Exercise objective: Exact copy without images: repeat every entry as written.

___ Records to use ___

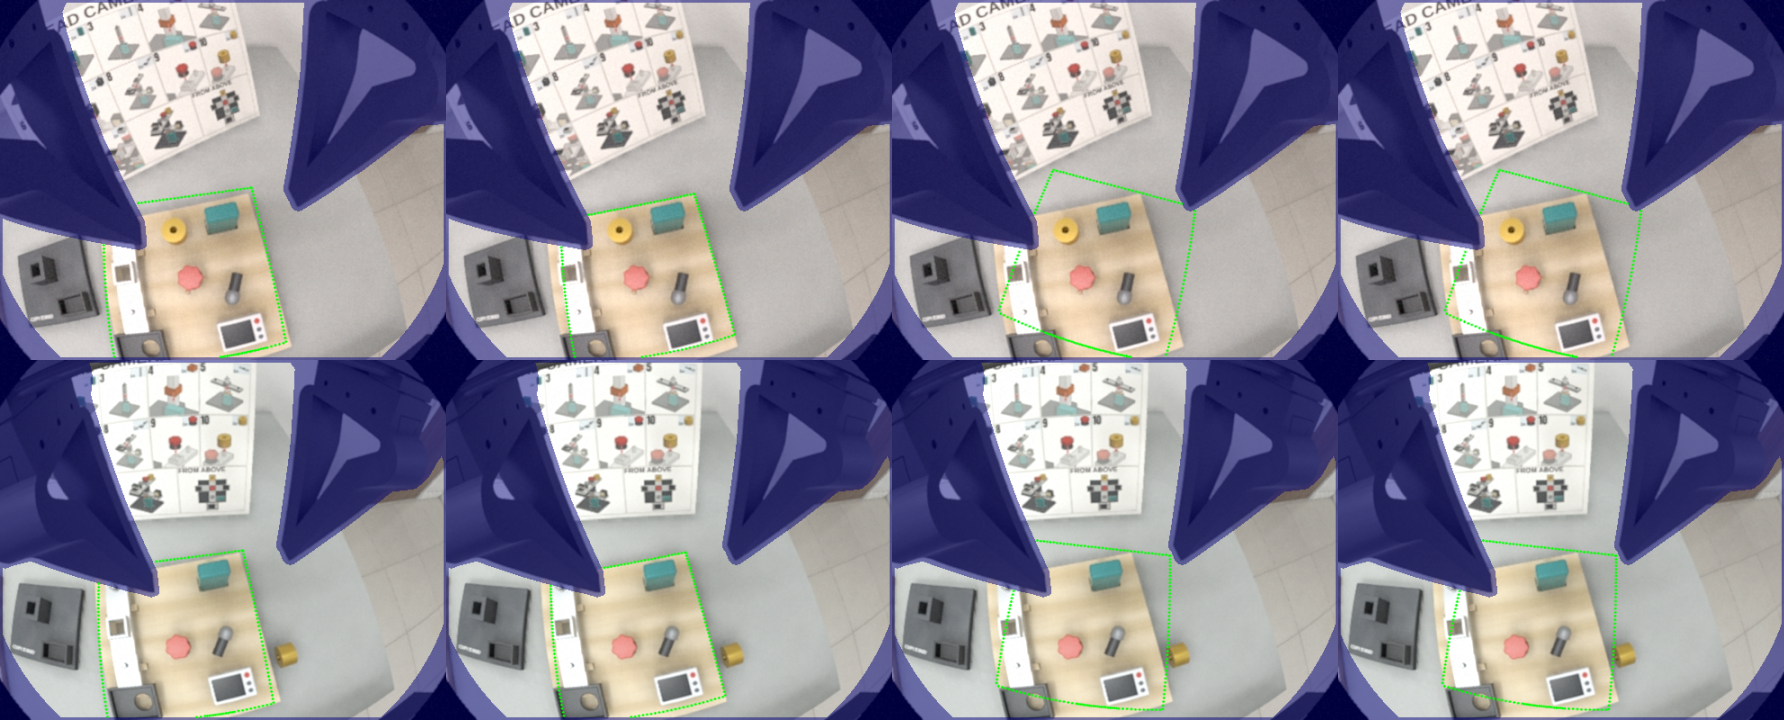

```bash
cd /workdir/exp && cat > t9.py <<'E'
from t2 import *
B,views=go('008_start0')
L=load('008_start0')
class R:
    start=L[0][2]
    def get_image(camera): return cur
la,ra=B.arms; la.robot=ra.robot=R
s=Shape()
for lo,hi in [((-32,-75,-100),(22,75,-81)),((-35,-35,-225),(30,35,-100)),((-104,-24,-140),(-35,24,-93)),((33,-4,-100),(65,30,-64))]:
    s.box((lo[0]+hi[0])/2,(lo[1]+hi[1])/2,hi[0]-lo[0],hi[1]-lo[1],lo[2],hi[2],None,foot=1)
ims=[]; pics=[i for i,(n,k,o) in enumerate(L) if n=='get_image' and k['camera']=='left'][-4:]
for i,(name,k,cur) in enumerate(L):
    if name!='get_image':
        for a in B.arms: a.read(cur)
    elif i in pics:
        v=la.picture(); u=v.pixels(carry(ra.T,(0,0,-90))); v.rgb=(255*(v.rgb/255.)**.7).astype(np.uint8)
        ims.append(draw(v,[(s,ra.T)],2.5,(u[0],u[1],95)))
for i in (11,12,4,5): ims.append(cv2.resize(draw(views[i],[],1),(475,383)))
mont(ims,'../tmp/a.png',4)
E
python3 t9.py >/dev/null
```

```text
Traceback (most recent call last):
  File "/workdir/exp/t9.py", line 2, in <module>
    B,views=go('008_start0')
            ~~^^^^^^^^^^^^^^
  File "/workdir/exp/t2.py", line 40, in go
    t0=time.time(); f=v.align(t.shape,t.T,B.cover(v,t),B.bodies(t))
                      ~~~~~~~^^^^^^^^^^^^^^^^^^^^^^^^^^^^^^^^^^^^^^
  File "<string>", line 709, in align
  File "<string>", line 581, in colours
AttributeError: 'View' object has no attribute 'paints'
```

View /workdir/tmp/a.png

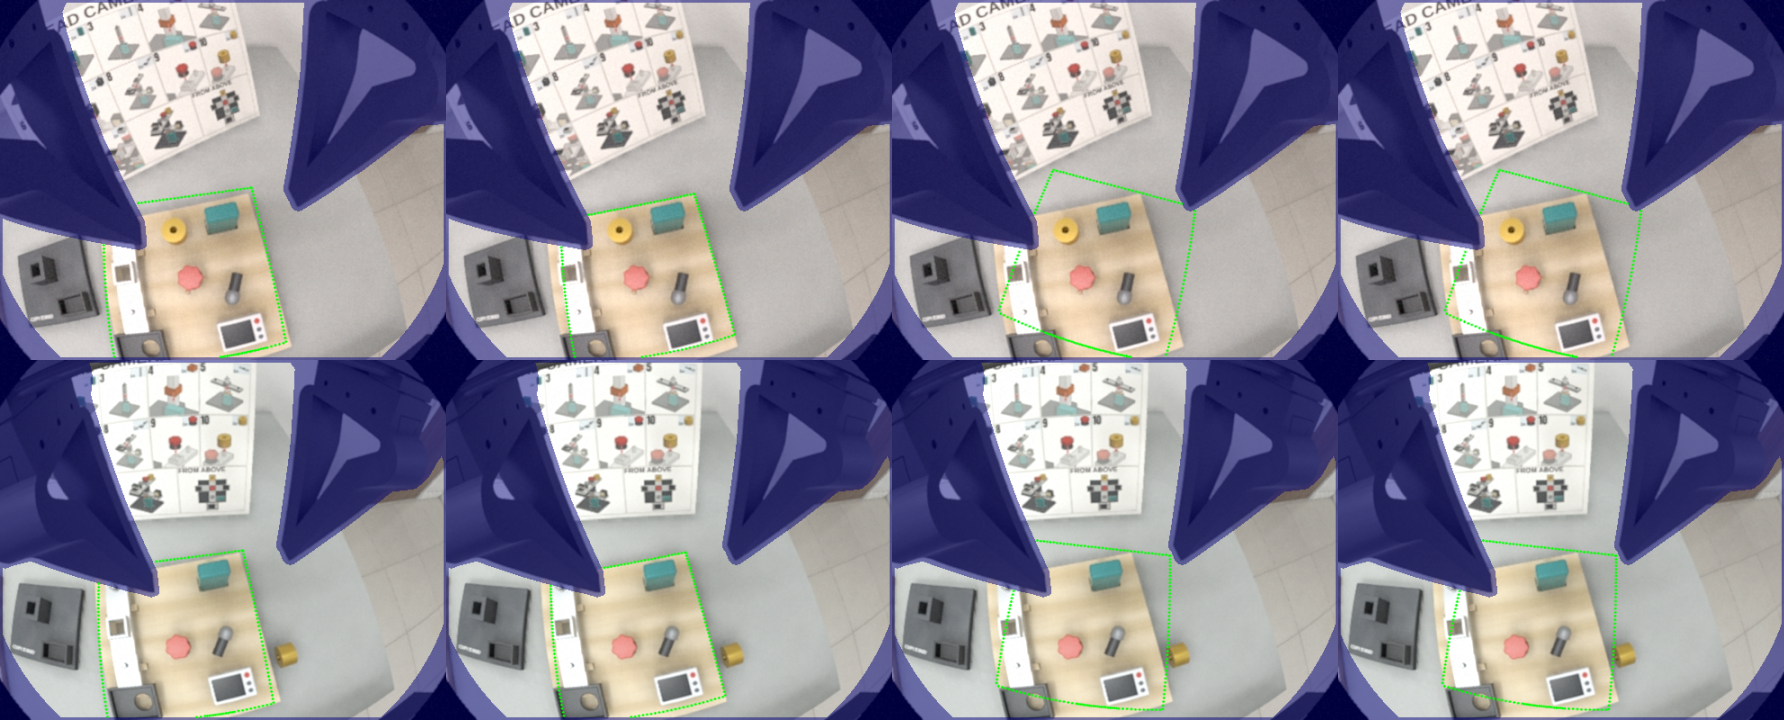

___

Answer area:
```bash
cd /workdir/exp && cat > t9.py <<'E'
from t2 import *
B,views=go('008_start0')
L=load('008_start0')
class R:
    start=L[0][2]
    def get_image(camera): return cur
la,ra=B.arms; la.robot=ra.robot=R
s=Shape()
for lo,hi in [((-32,-75,-100),(22,75,-81)),((-35,-35,-225),(30,35,-100)),((-104,-24,-140),(-35,24,-93)),((33,-4,-100),(65,30,-64))]:
    s.box((lo[0]+hi[0])/2,(lo[1]+hi[1])/2,hi[0]-lo[0],hi[1]-lo[1],lo[2],hi[2],None,foot=1)
ims=[]; pics=[i for i,(n,k,o) in enumerate(L) if n=='get_image' and k['camera']=='left'][-4:]
for i,(name,k,cur) in enumerate(L):
    if name!='get_image':
        for a in B.arms: a.read(cur)
    elif i in pics:
        v=la.picture(); u=v.pixels(carry(ra.T,(0,0,-90))); v.rgb=(255*(v.rgb/255.)**.7).astype(np.uint8)
        ims.append(draw(v,[(s,ra.T)],2.5,(u[0],u[1],95)))
for i in (11,12,4,5): ims.append(cv2.resize(draw(views[i],[],1),(475,383)))
mont(ims,'../tmp/a.png',4)
E
python3 t9.py >/dev/null
```

```text
Traceback (most recent call last):
  File "/workdir/exp/t9.py", line 2, in <module>
    B,views=go('008_start0')
            ~~^^^^^^^^^^^^^^
  File "/workdir/exp/t2.py", line 40, in go
    t0=time.time(); f=v.align(t.shape,t.T,B.cover(v,t),B.bodies(t))
                      ~~~~~~~^^^^^^^^^^^^^^^^^^^^^^^^^^^^^^^^^^^^^^
  File "<string>", line 709, in align
  File "<string>", line 581, in colours
AttributeError: 'View' object has no attribute 'paints'
```

View /workdir/tmp/a.png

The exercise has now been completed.